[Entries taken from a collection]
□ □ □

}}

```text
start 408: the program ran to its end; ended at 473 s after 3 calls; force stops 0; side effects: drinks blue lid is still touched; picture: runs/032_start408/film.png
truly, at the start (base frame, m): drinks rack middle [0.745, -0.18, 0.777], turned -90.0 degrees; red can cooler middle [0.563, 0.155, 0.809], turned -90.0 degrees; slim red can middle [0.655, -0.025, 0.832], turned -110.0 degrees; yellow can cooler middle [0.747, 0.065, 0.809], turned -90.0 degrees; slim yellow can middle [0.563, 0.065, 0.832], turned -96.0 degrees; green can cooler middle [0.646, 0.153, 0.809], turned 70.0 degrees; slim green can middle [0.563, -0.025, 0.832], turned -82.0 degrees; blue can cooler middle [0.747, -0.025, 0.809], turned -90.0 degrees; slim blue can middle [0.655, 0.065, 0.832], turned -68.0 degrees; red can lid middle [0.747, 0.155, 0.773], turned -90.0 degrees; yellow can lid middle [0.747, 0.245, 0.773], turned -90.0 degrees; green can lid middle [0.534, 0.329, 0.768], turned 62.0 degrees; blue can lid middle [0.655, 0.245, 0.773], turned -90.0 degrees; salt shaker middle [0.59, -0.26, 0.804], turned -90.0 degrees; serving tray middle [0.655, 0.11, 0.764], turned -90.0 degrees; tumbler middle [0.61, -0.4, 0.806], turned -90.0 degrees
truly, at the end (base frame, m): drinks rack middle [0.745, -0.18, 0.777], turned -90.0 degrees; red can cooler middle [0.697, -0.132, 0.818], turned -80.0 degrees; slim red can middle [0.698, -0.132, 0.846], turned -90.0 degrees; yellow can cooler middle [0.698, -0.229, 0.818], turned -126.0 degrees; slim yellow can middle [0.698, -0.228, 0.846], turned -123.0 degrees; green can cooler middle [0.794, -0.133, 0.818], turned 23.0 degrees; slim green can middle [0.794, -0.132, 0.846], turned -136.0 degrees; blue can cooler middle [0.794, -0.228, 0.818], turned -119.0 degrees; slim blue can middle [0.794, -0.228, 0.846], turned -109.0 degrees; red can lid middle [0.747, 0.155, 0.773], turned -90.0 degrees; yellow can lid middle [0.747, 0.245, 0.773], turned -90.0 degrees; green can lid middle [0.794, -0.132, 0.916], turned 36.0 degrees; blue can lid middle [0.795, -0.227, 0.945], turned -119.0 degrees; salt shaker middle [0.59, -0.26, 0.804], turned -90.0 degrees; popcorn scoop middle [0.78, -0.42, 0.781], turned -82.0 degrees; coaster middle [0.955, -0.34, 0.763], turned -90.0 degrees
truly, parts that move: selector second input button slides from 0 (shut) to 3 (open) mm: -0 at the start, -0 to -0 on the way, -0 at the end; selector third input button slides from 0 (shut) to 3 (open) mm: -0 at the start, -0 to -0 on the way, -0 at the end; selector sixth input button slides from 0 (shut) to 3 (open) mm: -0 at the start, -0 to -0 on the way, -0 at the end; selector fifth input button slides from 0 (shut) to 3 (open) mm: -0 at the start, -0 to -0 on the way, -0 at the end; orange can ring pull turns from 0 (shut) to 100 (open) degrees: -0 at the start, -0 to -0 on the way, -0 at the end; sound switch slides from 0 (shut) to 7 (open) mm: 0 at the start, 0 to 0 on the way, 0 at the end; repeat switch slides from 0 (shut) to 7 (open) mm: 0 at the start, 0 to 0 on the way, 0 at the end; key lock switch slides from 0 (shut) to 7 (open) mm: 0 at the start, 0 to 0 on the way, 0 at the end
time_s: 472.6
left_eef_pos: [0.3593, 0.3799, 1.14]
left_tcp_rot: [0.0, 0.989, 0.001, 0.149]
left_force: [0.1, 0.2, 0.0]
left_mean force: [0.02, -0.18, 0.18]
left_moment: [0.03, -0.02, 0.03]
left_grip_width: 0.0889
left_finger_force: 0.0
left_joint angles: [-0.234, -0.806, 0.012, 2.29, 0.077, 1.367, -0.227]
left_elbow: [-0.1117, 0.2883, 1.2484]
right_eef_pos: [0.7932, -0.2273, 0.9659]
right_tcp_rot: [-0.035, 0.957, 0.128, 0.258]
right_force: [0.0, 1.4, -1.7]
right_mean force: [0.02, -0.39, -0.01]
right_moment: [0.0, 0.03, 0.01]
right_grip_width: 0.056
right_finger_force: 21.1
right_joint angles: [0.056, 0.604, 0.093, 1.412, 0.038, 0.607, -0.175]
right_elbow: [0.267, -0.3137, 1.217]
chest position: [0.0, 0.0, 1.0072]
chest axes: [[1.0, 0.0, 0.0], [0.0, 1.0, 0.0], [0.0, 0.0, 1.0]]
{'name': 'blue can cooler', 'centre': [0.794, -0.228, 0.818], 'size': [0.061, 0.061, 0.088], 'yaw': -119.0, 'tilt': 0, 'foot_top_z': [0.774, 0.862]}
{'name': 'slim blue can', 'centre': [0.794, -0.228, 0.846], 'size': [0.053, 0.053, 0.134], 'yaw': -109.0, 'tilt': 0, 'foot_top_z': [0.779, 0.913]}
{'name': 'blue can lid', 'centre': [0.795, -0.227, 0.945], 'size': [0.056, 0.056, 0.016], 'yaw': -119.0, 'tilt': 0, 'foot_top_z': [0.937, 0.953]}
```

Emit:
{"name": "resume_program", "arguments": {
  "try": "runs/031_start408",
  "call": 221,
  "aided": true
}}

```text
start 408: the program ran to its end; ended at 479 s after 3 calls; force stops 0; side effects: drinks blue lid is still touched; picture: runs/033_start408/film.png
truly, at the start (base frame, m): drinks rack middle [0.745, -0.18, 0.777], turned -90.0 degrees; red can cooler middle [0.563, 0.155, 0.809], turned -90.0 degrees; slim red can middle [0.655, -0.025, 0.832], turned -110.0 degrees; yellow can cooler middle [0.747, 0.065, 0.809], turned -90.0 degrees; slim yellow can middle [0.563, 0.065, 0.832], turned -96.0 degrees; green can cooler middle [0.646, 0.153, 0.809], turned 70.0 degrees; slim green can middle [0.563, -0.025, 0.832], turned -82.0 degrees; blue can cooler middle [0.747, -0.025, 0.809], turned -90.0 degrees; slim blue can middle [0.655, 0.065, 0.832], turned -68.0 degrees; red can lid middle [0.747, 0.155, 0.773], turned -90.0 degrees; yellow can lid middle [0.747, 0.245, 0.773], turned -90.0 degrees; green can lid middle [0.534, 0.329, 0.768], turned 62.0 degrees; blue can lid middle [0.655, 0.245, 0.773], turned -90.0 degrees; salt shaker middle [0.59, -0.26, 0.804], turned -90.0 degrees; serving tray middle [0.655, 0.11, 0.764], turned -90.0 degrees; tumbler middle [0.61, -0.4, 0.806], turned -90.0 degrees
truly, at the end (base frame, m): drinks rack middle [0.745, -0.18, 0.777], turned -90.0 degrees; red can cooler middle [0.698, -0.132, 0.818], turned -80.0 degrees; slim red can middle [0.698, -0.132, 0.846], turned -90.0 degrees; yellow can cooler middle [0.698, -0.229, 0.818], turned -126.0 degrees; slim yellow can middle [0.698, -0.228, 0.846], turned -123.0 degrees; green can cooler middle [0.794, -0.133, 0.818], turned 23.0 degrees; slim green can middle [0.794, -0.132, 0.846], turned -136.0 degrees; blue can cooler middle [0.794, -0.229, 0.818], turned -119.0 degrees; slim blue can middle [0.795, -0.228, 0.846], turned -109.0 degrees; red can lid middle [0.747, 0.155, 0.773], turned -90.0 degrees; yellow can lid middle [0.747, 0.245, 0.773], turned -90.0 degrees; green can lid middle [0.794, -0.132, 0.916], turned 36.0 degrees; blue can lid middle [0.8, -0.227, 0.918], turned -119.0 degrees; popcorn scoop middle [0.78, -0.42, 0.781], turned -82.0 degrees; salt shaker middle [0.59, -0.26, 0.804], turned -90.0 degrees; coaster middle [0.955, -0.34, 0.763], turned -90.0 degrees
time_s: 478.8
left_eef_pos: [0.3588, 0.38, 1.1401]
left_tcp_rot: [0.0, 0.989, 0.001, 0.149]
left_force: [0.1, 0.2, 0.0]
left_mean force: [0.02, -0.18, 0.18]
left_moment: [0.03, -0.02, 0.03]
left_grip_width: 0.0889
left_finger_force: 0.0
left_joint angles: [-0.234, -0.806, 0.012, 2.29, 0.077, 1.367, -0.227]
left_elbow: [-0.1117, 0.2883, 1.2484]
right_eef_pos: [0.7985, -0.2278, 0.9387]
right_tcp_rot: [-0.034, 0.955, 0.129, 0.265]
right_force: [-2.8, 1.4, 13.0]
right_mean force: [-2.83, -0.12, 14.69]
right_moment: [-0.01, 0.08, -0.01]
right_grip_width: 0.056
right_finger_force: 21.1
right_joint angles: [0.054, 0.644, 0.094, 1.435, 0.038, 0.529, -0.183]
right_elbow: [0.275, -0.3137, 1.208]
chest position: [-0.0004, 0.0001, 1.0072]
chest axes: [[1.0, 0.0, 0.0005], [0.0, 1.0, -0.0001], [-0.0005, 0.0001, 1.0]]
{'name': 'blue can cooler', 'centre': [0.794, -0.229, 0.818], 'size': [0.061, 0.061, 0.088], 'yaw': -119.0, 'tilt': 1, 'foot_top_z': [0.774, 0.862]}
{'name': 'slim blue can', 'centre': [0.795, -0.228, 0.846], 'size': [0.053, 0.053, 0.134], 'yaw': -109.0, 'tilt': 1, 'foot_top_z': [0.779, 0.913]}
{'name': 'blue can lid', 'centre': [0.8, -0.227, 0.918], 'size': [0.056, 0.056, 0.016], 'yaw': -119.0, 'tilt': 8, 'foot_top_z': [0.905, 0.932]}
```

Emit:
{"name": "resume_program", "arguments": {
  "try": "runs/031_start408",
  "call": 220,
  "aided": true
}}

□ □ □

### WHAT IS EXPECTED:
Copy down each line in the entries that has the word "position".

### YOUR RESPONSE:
chest position: [0.0, 0.0, 1.0072]
chest position: [-0.0004, 0.0001, 1.0072]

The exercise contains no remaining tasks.